And I had to mangle the sheet a lot to make it work. The shading got broke somewhere along the way, too. Fun times.
A Mongoose 2e design. The Arthur C Clarke-Class Advanced Research Ship is what a standard lab ship dreams of being when it grows up. It was built by MixCorp for its own internal use as part of Project Azure Skies, a blue sky research initiative where they hope to make breakthroughs undreamed of by those unwilling to wager vast sums of money. The Arthur C Clarke is literally a solution in search of a problem. Many problems, in fact, and it designed to solve them all.

The ship houses 108 of the best and brightest minds that Vincennes has ever produced. Each member has been chosen for their deep intellect and drive to push the boundaries of science forward. Then each of them has been augmented to increase their intellect and recall even further, their very nerves upgraded to increase their skills' effectiveness. There might be a few better suited for this work, but there aren't many. These people are where they were born to be.

The 25,000-Ton vessel is state of the art, but built in a retro style two 870-meter counter-rotating hamster cages for all the work. The engineering and other sections related to the ship, except for the bridge, are in the central hull. It carries a few vessels piggyback for various purposes: a 5,000-ton refueling drone ship (needs two trips), a pair of robotically-controlled 400-ton system defense boats for protection, five 500-ton robotically-controlled mining/refining/smelting ship to gather needed raw materials, five very fast 325-ton robotically-controlled cargo retrievers to get the raw materials back in a hurry while the miners remain doing their work, and a number of smaller craft.

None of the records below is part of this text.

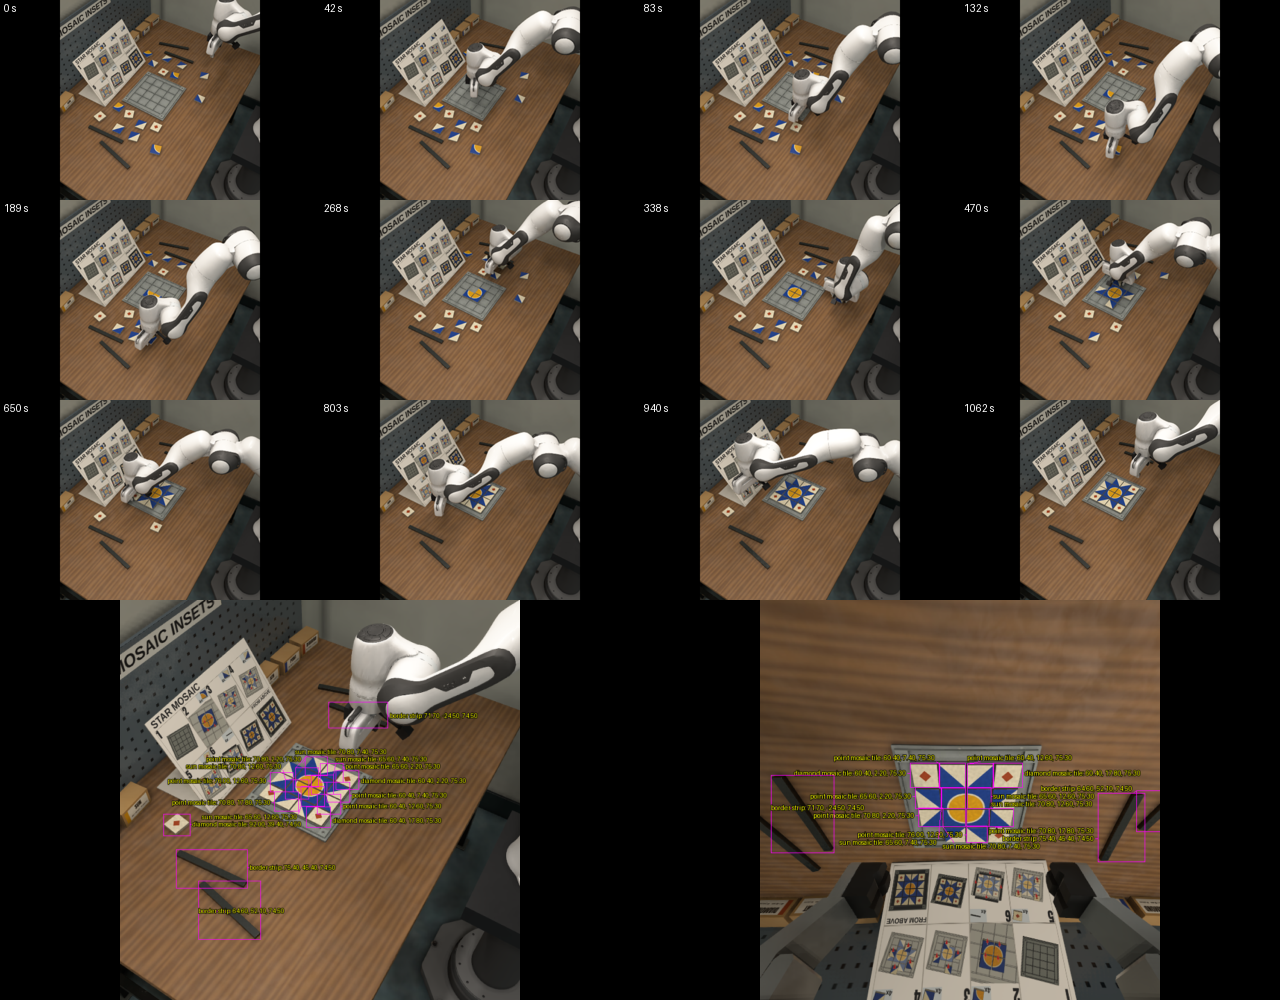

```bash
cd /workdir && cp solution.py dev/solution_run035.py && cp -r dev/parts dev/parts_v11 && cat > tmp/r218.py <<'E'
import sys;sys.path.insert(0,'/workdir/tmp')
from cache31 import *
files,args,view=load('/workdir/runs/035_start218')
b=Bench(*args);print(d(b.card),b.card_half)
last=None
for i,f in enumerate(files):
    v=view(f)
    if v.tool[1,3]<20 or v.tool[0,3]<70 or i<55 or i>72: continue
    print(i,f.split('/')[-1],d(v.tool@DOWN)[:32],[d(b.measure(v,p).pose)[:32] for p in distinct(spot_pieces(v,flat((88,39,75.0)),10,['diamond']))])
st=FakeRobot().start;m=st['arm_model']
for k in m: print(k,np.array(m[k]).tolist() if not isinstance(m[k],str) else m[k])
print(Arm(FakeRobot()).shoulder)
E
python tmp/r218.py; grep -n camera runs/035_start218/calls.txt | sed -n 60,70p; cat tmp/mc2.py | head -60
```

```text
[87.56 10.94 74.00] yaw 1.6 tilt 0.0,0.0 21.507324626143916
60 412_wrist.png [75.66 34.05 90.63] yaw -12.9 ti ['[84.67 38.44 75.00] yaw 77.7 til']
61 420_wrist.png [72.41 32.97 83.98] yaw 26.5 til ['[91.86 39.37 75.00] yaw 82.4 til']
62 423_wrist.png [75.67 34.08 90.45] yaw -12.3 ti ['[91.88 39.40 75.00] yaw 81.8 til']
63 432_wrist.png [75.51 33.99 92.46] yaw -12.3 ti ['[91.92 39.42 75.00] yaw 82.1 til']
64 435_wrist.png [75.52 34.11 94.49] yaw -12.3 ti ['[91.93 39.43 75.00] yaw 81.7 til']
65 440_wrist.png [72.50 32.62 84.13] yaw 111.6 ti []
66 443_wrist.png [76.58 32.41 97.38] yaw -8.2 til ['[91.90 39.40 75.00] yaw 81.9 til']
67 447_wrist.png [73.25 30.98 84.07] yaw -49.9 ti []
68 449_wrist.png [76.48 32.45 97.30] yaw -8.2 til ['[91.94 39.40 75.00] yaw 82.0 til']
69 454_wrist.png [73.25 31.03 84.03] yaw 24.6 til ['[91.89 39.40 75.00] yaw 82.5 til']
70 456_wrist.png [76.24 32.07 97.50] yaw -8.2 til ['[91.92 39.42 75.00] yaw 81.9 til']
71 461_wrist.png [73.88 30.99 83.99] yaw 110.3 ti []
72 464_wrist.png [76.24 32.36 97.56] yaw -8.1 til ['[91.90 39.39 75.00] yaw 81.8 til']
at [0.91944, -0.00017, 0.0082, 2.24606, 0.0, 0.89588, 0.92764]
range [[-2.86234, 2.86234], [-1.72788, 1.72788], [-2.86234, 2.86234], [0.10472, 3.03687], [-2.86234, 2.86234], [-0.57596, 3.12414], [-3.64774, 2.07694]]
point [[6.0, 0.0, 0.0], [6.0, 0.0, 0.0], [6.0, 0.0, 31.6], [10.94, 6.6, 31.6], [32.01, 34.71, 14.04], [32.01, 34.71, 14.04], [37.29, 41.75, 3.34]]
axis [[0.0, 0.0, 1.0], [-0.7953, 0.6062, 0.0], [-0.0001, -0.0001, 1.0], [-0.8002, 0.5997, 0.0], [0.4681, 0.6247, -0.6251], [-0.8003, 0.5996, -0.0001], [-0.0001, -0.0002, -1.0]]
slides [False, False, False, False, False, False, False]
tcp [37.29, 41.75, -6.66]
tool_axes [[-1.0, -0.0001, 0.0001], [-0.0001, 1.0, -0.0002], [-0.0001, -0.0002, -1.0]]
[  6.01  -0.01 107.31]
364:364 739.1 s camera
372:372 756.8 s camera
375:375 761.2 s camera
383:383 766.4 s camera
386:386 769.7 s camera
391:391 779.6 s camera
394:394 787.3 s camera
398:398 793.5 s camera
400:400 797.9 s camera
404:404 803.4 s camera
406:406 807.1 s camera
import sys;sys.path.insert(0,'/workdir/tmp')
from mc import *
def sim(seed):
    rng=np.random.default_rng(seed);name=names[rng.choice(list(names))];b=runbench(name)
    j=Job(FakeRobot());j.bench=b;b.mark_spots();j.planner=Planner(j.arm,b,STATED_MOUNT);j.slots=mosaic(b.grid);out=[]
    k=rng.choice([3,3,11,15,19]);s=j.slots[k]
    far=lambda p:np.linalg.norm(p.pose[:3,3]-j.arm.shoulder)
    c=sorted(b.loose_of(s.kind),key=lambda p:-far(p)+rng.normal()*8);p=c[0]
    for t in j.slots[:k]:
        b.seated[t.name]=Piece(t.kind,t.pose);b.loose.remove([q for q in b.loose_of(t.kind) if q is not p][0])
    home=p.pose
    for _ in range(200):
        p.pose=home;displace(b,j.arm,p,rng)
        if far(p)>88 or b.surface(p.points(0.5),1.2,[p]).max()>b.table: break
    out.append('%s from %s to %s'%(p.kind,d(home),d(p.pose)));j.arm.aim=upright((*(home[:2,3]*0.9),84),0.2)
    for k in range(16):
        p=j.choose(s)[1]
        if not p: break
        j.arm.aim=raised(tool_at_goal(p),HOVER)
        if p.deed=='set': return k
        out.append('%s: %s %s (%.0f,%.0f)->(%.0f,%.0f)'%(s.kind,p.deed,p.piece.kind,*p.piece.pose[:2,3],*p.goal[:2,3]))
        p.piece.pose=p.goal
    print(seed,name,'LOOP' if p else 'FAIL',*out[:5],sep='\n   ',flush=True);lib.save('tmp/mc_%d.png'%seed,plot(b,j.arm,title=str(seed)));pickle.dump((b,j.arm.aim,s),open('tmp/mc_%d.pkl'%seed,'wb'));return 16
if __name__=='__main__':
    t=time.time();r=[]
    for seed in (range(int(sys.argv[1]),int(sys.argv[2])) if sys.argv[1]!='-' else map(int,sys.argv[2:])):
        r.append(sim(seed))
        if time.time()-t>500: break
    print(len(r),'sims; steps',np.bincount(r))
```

The ship has 96 dedicated modular labs that can be swapped out at need, 12 double-sized medical bays where work on cybernetic augmentation takes place, 26 workshops that have been combined into one contiguous space, a dozen regular sized robotics laboratories, and a dozen double-sized robotics laboratories. 12 of the labs are combined with the double-sized robotics laboratories for reasons that will shortly be made clear. 12 robotics labs are combined into 3 large ones.

The ship hosts extremely expensive software that increases the already powerful research work and every scientist has a robotic lab assistant/research assistant to help them. In order to run the massive load of programs required, it has 34 massive computers that all work together to host everything they need. They also have their own library to work privately in. Every advantage that could be provided has been provided, and then more was given.

The ship is crewed by advanced robots and even has a conscious intelligence in the main computers. A sophant is present for each department to oversee things and to administrate the science work. There are also light and heavy security droids to keep the scientists safe.

Housing is the most luxurious imaginable. Each sophant is housed in a luxury stateroom and has a robotic steward to oversee their needs. Meals are prepared in a large gourmet kitchen and all dine together. In fact, they are forced to socialize and work discussions are encouraged. They are also compelled to exercise together and then spend time in either the hot tubs or swimming in the endless pool.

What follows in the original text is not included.